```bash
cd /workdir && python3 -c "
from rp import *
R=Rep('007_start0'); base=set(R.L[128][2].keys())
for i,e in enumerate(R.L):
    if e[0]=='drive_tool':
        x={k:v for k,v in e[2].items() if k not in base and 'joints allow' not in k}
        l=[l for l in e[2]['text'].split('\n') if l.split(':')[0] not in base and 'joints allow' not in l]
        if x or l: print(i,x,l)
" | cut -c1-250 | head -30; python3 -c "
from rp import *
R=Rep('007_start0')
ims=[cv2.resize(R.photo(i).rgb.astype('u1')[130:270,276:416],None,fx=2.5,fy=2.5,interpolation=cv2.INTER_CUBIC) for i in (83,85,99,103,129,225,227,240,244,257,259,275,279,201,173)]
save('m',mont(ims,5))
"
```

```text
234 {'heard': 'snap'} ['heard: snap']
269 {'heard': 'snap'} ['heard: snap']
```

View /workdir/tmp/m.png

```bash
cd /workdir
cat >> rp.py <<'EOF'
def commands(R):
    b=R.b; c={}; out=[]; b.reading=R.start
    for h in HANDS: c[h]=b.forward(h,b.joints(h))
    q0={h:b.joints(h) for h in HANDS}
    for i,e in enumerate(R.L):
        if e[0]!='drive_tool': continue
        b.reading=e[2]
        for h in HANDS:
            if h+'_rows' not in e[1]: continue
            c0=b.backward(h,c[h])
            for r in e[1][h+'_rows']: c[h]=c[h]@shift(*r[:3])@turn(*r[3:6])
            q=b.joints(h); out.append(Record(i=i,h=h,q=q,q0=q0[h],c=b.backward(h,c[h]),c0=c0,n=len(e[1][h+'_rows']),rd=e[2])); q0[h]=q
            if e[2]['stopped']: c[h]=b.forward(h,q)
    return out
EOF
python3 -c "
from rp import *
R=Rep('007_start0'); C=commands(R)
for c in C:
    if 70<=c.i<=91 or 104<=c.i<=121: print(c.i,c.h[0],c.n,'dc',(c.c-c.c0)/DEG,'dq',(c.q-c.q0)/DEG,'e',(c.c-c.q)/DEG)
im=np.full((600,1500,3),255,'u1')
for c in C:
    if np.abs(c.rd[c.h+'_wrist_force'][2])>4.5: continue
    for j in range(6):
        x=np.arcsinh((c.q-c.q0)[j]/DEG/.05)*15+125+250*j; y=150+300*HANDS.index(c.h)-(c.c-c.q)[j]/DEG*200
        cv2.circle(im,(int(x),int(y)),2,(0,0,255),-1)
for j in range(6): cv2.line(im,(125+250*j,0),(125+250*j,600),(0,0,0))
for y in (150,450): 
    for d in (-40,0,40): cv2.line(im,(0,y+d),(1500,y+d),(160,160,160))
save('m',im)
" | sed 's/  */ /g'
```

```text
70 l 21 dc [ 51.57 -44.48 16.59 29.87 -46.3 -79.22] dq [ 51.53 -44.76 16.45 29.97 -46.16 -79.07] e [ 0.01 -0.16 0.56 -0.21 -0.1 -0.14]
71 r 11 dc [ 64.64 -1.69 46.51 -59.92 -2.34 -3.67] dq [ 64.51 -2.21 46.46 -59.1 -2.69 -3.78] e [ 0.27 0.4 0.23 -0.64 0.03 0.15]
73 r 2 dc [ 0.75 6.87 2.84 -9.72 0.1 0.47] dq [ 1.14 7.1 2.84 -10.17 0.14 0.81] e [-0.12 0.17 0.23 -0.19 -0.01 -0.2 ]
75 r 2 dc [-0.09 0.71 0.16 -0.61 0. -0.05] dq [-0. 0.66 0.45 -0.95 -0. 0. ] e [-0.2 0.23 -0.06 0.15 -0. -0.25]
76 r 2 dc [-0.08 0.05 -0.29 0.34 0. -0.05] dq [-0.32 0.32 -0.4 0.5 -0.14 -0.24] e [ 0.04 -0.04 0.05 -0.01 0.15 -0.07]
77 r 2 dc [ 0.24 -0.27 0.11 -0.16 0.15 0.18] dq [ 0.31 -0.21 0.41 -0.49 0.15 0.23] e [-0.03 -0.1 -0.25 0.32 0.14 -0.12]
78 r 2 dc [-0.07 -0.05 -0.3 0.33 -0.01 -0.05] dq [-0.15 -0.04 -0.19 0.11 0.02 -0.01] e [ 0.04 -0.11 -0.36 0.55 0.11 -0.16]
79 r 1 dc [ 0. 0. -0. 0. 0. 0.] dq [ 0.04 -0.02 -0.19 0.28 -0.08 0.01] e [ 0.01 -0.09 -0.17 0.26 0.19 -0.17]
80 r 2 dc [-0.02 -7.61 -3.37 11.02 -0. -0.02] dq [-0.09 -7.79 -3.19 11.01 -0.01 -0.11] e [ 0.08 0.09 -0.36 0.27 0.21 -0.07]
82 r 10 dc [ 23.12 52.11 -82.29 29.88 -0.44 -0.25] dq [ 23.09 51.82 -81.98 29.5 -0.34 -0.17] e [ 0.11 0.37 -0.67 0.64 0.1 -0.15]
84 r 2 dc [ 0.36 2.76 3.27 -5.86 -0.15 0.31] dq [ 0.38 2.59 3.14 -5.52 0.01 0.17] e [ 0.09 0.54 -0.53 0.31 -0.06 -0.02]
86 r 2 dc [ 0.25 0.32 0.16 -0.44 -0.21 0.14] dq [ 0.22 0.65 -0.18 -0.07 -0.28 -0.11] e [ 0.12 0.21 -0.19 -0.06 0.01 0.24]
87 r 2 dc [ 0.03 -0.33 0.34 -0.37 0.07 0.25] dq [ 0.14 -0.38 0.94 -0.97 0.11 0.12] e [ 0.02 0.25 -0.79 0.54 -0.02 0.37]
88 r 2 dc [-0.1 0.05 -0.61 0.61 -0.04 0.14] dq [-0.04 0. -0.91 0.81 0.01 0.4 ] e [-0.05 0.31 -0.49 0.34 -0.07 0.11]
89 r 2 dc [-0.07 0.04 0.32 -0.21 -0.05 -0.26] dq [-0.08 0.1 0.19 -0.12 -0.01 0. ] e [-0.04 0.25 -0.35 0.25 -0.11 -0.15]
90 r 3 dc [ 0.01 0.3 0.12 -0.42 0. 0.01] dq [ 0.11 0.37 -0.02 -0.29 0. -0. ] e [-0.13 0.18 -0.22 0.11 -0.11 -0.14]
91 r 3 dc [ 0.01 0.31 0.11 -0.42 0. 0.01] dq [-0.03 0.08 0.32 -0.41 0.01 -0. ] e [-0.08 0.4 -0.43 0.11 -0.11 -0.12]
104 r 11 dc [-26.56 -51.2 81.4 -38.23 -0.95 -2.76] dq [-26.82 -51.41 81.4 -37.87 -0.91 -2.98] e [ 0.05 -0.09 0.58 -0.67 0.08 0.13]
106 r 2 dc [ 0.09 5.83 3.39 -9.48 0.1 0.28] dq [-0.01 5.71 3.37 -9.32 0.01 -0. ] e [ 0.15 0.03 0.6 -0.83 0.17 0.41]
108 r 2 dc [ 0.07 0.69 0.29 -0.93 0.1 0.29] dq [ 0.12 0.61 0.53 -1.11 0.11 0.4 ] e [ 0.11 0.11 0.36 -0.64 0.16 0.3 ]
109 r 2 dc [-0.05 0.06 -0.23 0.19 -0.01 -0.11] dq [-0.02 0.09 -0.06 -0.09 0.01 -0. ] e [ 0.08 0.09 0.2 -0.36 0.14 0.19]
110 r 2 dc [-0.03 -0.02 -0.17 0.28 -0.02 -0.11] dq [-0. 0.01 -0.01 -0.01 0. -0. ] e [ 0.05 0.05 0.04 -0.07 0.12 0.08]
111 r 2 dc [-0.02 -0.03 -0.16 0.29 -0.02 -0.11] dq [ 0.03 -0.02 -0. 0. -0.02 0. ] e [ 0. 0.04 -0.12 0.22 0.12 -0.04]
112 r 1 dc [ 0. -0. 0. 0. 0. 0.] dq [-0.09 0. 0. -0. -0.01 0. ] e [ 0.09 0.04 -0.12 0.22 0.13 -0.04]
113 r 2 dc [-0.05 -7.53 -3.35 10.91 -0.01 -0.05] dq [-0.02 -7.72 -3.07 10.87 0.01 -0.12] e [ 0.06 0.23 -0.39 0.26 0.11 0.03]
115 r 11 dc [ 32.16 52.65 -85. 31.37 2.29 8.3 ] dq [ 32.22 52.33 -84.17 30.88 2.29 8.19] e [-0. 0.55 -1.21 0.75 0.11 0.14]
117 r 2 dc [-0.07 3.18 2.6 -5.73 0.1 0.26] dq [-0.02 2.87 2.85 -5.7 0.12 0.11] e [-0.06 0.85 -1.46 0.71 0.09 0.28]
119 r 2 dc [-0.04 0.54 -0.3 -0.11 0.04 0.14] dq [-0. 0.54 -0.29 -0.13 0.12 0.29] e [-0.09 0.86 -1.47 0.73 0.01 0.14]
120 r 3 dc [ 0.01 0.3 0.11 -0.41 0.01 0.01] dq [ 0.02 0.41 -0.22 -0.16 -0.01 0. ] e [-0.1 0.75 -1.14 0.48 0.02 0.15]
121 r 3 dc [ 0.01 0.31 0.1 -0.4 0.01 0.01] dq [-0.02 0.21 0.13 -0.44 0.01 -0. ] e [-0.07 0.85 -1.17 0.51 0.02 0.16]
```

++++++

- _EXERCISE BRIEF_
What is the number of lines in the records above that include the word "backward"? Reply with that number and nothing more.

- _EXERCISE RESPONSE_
2